Nel secondo caso invece, si usa come strategia la gassificazione del metano, con cattura e stoccaggio di carbonio (CCS) per evitare che si disperda nell’atmosfera.

Il problema è che entrambi i metodi potrebbero risultare parecchio costosi, sia in termini energetici che economici. Ed è per questo che la startup veneta sta adesso pensando a delle alternative più fattibili per ottenere entrambi i tipi di carburante.

Membrane fotosintetiche artificiali

Enphos è una giovane azienda, con sede a Verona, che si avvale anche di varie collaborazioni scientifiche con l’Università di Padova, Trieste e Trento.

La soluzione di Enphos punta a entrambi i fronti, al fine di ottenere H2 in modo più conveniente utilizzando un approccio innovativo.

L’azienda, nel caso del combustibile bianco, sta pensando di utilizzare delle membrane fotosintetiche artificiali che riescono a durare piuttosto a lunga e dunque assicurano una resistenza e una sostenibilità maggiore rispetto ad altri metodi testati in precedenza.

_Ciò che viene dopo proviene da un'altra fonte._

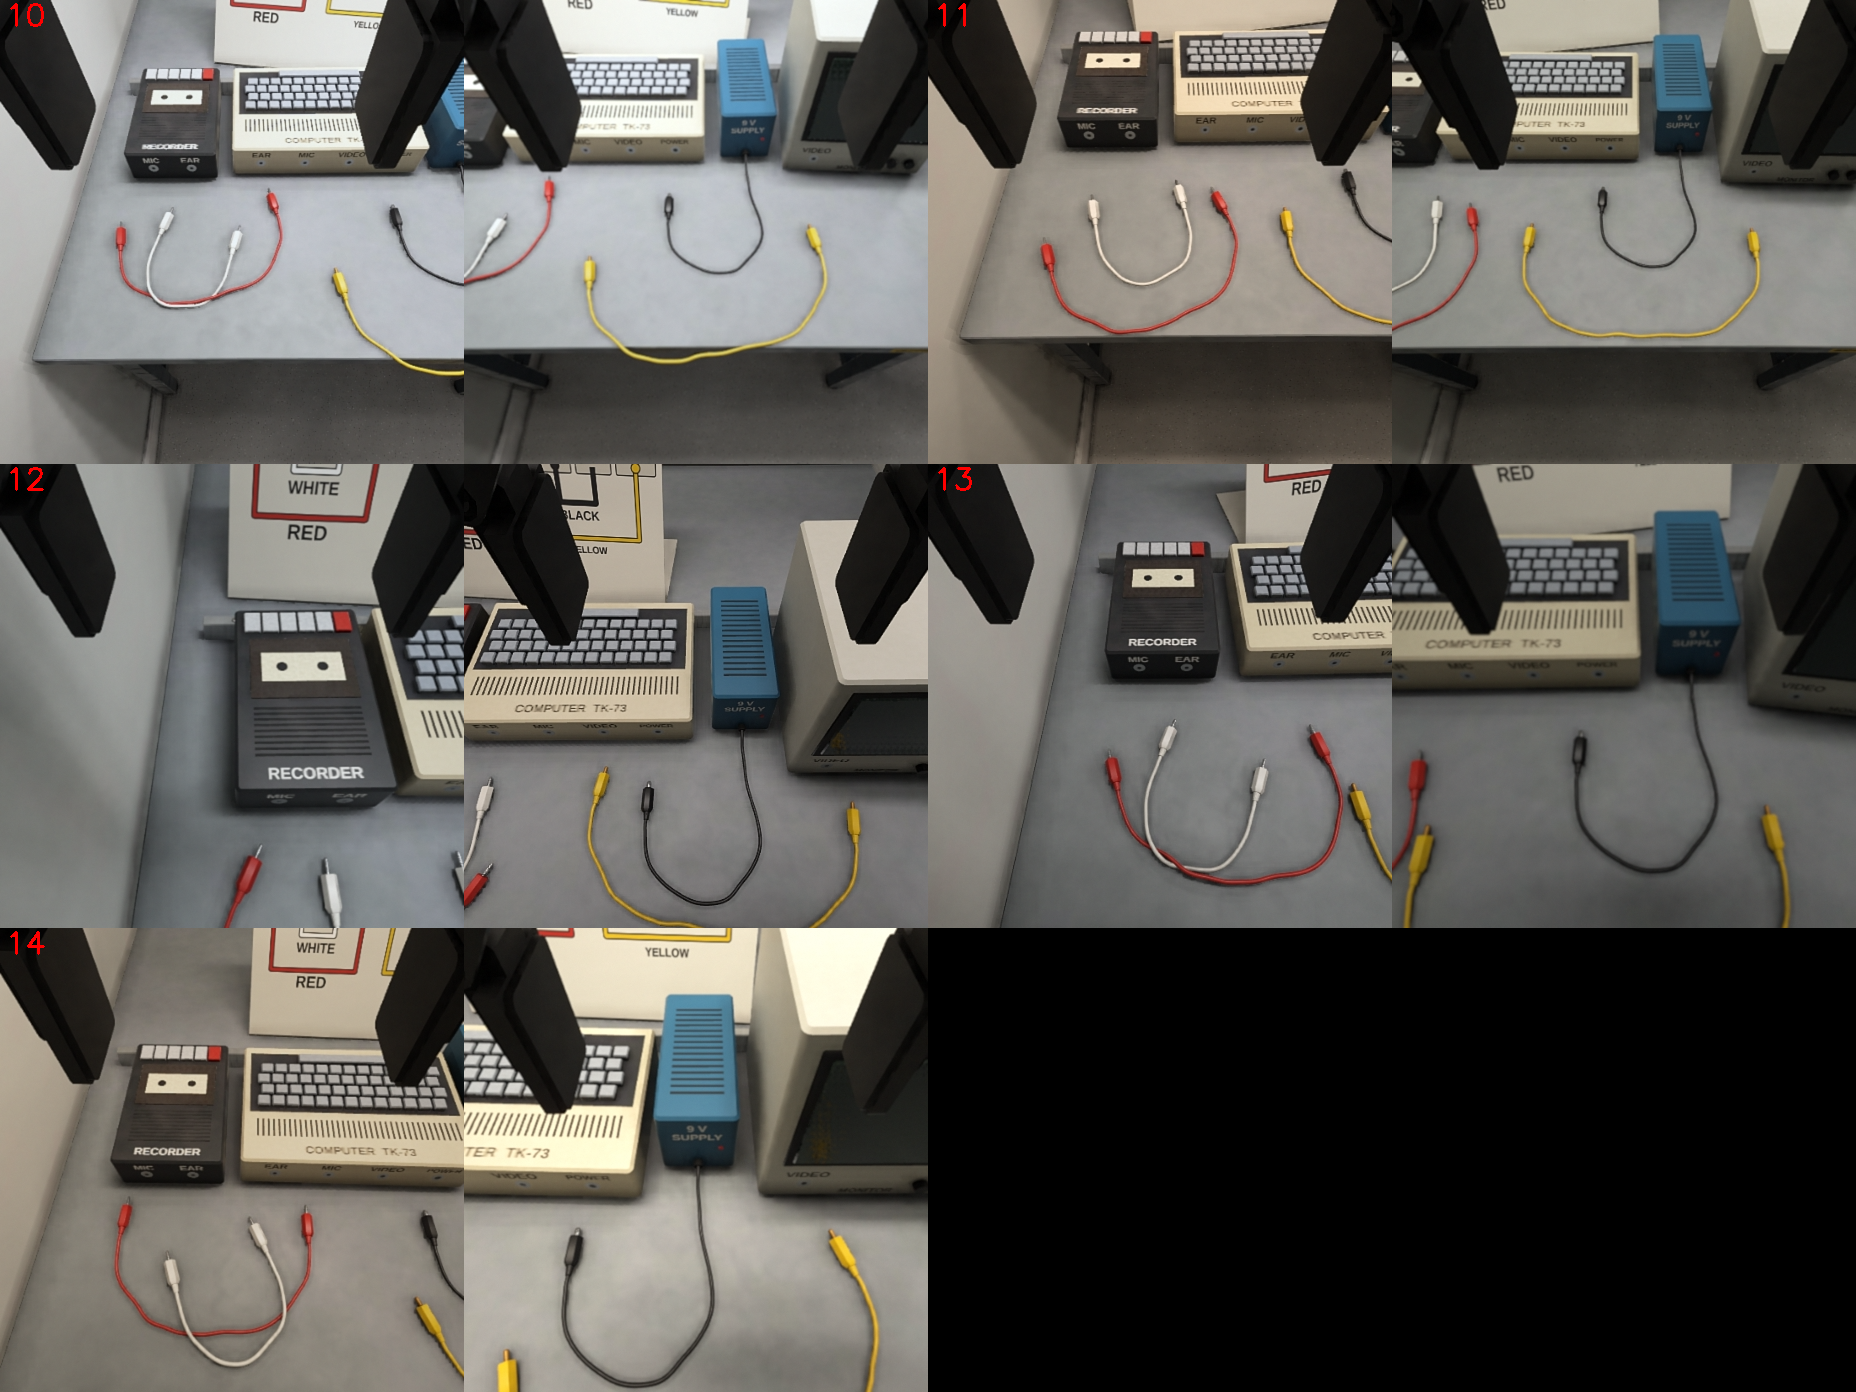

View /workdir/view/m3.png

Compatibile anche con il fotovoltaico

L’idrogeno prodotto in questo modo viene infatti separato dall’ossigeno e mescolato a CO2 per poter essere mantenuto allo stato liquido, come spiega Luigi Migliorini, fondatore dell’azienda, senza però rilasciare alcuna quantità di anidride carbonica nell’atmosfera. 

Un altro vantaggio di tali membrane è che possono essere compatibili anche con il fotovoltaico. Si possono infatti posizionare sopra ai classici pannelli solari per produrre, allo stesso tempo, sia energia green che idrogeno bianco tramite la fotosintesi.

E per l’idrogeno verde?

E per l’idrogeno verde? In questo caso Enphos sta realizzando appositamente degli elettrolizzatori e delle batterie che potrebbero essere fondamentali per immagazzinare l’elettricità prodotta in eccesso dagli impianti sostenibili.

Alcuni di questi progetti sfruttano la tecnologia PEM (Proton Exchange Membrane) per assicurare la massima efficienza, e rientrano in quelle che sono le ambizioni generali della startup: supportare maggiormente l’innovazione per i futuri cambiamenti che l’Italia dovrà affrontare.